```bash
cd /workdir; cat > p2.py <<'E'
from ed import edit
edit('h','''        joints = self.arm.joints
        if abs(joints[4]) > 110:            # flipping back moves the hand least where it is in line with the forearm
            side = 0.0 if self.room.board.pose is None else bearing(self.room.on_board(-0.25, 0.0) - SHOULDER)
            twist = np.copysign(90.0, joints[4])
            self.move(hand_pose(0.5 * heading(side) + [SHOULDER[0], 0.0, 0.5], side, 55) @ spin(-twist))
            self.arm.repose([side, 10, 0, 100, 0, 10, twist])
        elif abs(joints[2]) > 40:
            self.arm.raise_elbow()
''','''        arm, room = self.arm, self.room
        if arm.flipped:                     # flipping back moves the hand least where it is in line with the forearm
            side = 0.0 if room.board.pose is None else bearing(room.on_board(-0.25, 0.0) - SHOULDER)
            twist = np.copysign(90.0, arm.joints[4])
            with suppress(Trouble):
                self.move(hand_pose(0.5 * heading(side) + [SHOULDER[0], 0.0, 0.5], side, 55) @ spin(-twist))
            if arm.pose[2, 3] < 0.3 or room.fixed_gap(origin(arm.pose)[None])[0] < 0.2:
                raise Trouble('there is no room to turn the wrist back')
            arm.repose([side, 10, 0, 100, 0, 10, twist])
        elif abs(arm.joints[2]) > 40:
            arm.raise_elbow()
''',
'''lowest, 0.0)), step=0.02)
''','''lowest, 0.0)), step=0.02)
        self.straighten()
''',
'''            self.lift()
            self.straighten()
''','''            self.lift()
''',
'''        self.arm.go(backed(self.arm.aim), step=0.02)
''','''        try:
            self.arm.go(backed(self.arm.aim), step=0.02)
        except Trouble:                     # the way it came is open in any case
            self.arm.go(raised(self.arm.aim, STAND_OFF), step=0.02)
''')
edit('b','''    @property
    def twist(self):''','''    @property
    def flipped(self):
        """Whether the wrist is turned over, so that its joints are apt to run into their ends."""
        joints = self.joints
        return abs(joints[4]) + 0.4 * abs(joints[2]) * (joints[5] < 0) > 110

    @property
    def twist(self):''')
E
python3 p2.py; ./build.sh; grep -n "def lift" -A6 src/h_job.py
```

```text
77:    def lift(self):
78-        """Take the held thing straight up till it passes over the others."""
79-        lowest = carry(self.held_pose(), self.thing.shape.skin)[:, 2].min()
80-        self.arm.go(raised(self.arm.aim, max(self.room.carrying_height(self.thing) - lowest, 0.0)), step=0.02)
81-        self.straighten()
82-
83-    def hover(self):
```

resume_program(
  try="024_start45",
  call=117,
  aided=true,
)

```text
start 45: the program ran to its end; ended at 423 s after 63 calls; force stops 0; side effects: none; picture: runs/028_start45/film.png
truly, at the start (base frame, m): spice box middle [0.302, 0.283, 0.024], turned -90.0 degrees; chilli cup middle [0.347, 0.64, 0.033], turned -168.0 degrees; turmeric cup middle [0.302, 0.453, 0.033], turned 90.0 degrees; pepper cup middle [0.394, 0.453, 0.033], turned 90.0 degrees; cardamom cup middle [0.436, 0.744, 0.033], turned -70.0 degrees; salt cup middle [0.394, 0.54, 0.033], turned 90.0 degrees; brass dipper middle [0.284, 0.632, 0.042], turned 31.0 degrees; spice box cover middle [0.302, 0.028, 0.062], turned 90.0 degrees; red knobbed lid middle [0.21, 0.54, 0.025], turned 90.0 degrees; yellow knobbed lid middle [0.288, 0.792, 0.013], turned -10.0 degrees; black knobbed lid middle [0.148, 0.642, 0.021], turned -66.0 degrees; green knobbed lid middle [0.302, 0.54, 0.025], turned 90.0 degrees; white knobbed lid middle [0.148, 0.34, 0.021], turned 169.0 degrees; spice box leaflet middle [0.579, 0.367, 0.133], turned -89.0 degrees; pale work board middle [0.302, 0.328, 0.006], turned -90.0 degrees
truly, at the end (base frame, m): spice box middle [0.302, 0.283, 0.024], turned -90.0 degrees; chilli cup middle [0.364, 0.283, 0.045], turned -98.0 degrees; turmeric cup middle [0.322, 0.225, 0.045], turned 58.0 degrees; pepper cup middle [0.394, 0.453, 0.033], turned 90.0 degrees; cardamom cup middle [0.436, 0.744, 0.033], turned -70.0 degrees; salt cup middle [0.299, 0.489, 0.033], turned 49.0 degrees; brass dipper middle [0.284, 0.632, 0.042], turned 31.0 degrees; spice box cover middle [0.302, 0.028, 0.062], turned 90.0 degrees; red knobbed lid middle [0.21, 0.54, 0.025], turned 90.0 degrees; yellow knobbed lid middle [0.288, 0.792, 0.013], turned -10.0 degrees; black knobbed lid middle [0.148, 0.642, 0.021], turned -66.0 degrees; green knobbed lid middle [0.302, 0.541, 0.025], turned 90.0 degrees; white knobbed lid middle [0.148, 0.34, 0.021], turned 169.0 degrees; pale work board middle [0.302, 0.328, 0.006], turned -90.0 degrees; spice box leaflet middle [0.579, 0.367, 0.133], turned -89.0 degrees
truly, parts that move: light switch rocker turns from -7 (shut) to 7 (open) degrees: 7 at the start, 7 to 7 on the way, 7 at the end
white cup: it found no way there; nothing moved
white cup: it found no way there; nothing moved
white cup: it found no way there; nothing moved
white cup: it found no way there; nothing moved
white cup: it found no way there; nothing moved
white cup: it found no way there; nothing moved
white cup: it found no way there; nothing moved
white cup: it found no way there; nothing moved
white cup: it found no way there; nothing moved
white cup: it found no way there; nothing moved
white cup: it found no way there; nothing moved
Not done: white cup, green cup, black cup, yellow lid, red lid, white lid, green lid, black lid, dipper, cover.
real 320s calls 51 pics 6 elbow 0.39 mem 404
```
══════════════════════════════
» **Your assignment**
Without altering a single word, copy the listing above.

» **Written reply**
```bash
cd /workdir; cat > p2.py <<'E'
from ed import edit
edit('h','''        joints = self.arm.joints
        if abs(joints[4]) > 110:            # flipping back moves the hand least where it is in line with the forearm
            side = 0.0 if self.room.board.pose is None else bearing(self.room.on_board(-0.25, 0.0) - SHOULDER)
            twist = np.copysign(90.0, joints[4])
            self.move(hand_pose(0.5 * heading(side) + [SHOULDER[0], 0.0, 0.5], side, 55) @ spin(-twist))
            self.arm.repose([side, 10, 0, 100, 0, 10, twist])
        elif abs(joints[2]) > 40:
            self.arm.raise_elbow()
''','''        arm, room = self.arm, self.room
        if arm.flipped:                     # flipping back moves the hand least where it is in line with the forearm
            side = 0.0 if room.board.pose is None else bearing(room.on_board(-0.25, 0.0) - SHOULDER)
            twist = np.copysign(90.0, arm.joints[4])
            with suppress(Trouble):
                self.move(hand_pose(0.5 * heading(side) + [SHOULDER[0], 0.0, 0.5], side, 55) @ spin(-twist))
            if arm.pose[2, 3] < 0.3 or room.fixed_gap(origin(arm.pose)[None])[0] < 0.2:
                raise Trouble('there is no room to turn the wrist back')
            arm.repose([side, 10, 0, 100, 0, 10, twist])
        elif abs(arm.joints[2]) > 40:
            arm.raise_elbow()
''',
'''lowest, 0.0)), step=0.02)
''','''lowest, 0.0)), step=0.02)
        self.straighten()
''',
'''            self.lift()
            self.straighten()
''','''            self.lift()
''',
'''        self.arm.go(backed(self.arm.aim), step=0.02)
''','''        try:
            self.arm.go(backed(self.arm.aim), step=0.02)
        except Trouble:                     # the way it came is open in any case
            self.arm.go(raised(self.arm.aim, STAND_OFF), step=0.02)
''')
edit('b','''    @property
    def twist(self):''','''    @property
    def flipped(self):
        """Whether the wrist is turned over, so that its joints are apt to run into their ends."""
        joints = self.joints
        return abs(joints[4]) + 0.4 * abs(joints[2]) * (joints[5] < 0) > 110

    @property
    def twist(self):''')
E
python3 p2.py; ./build.sh; grep -n "def lift" -A6 src/h_job.py
```

```text
77:    def lift(self):
78-        """Take the held thing straight up till it passes over the others."""
79-        lowest = carry(self.held_pose(), self.thing.shape.skin)[:, 2].min()
80-        self.arm.go(raised(self.arm.aim, max(self.room.carrying_height(self.thing) - lowest, 0.0)), step=0.02)
81-        self.straighten()
82-
83-    def hover(self):
```

resume_program(
  try="024_start45",
  call=117,
  aided=true,
)

```text
start 45: the program ran to its end; ended at 423 s after 63 calls; force stops 0; side effects: none; picture: runs/028_start45/film.png
truly, at the start (base frame, m): spice box middle [0.302, 0.283, 0.024], turned -90.0 degrees; chilli cup middle [0.347, 0.64, 0.033], turned -168.0 degrees; turmeric cup middle [0.302, 0.453, 0.033], turned 90.0 degrees; pepper cup middle [0.394, 0.453, 0.033], turned 90.0 degrees; cardamom cup middle [0.436, 0.744, 0.033], turned -70.0 degrees; salt cup middle [0.394, 0.54, 0.033], turned 90.0 degrees; brass dipper middle [0.284, 0.632, 0.042], turned 31.0 degrees; spice box cover middle [0.302, 0.028, 0.062], turned 90.0 degrees; red knobbed lid middle [0.21, 0.54, 0.025], turned 90.0 degrees; yellow knobbed lid middle [0.288, 0.792, 0.013], turned -10.0 degrees; black knobbed lid middle [0.148, 0.642, 0.021], turned -66.0 degrees; green knobbed lid middle [0.302, 0.54, 0.025], turned 90.0 degrees; white knobbed lid middle [0.148, 0.34, 0.021], turned 169.0 degrees; spice box leaflet middle [0.579, 0.367, 0.133], turned -89.0 degrees; pale work board middle [0.302, 0.328, 0.006], turned -90.0 degrees
truly, at the end (base frame, m): spice box middle [0.302, 0.283, 0.024], turned -90.0 degrees; chilli cup middle [0.364, 0.283, 0.045], turned -98.0 degrees; turmeric cup middle [0.322, 0.225, 0.045], turned 58.0 degrees; pepper cup middle [0.394, 0.453, 0.033], turned 90.0 degrees; cardamom cup middle [0.436, 0.744, 0.033], turned -70.0 degrees; salt cup middle [0.299, 0.489, 0.033], turned 49.0 degrees; brass dipper middle [0.284, 0.632, 0.042], turned 31.0 degrees; spice box cover middle [0.302, 0.028, 0.062], turned 90.0 degrees; red knobbed lid middle [0.21, 0.54, 0.025], turned 90.0 degrees; yellow knobbed lid middle [0.288, 0.792, 0.013], turned -10.0 degrees; black knobbed lid middle [0.148, 0.642, 0.021], turned -66.0 degrees; green knobbed lid middle [0.302, 0.541, 0.025], turned 90.0 degrees; white knobbed lid middle [0.148, 0.34, 0.021], turned 169.0 degrees; pale work board middle [0.302, 0.328, 0.006], turned -90.0 degrees; spice box leaflet middle [0.579, 0.367, 0.133], turned -89.0 degrees
truly, parts that move: light switch rocker turns from -7 (shut) to 7 (open) degrees: 7 at the start, 7 to 7 on the way, 7 at the end
white cup: it found no way there; nothing moved
white cup: it found no way there; nothing moved
white cup: it found no way there; nothing moved
white cup: it found no way there; nothing moved
white cup: it found no way there; nothing moved
white cup: it found no way there; nothing moved
white cup: it found no way there; nothing moved
white cup: it found no way there; nothing moved
white cup: it found no way there; nothing moved
white cup: it found no way there; nothing moved
white cup: it found no way there; nothing moved
Not done: white cup, green cup, black cup, yellow lid, red lid, white lid, green lid, black lid, dipper, cover.
real 320s calls 51 pics 6 elbow 0.39 mem 404
```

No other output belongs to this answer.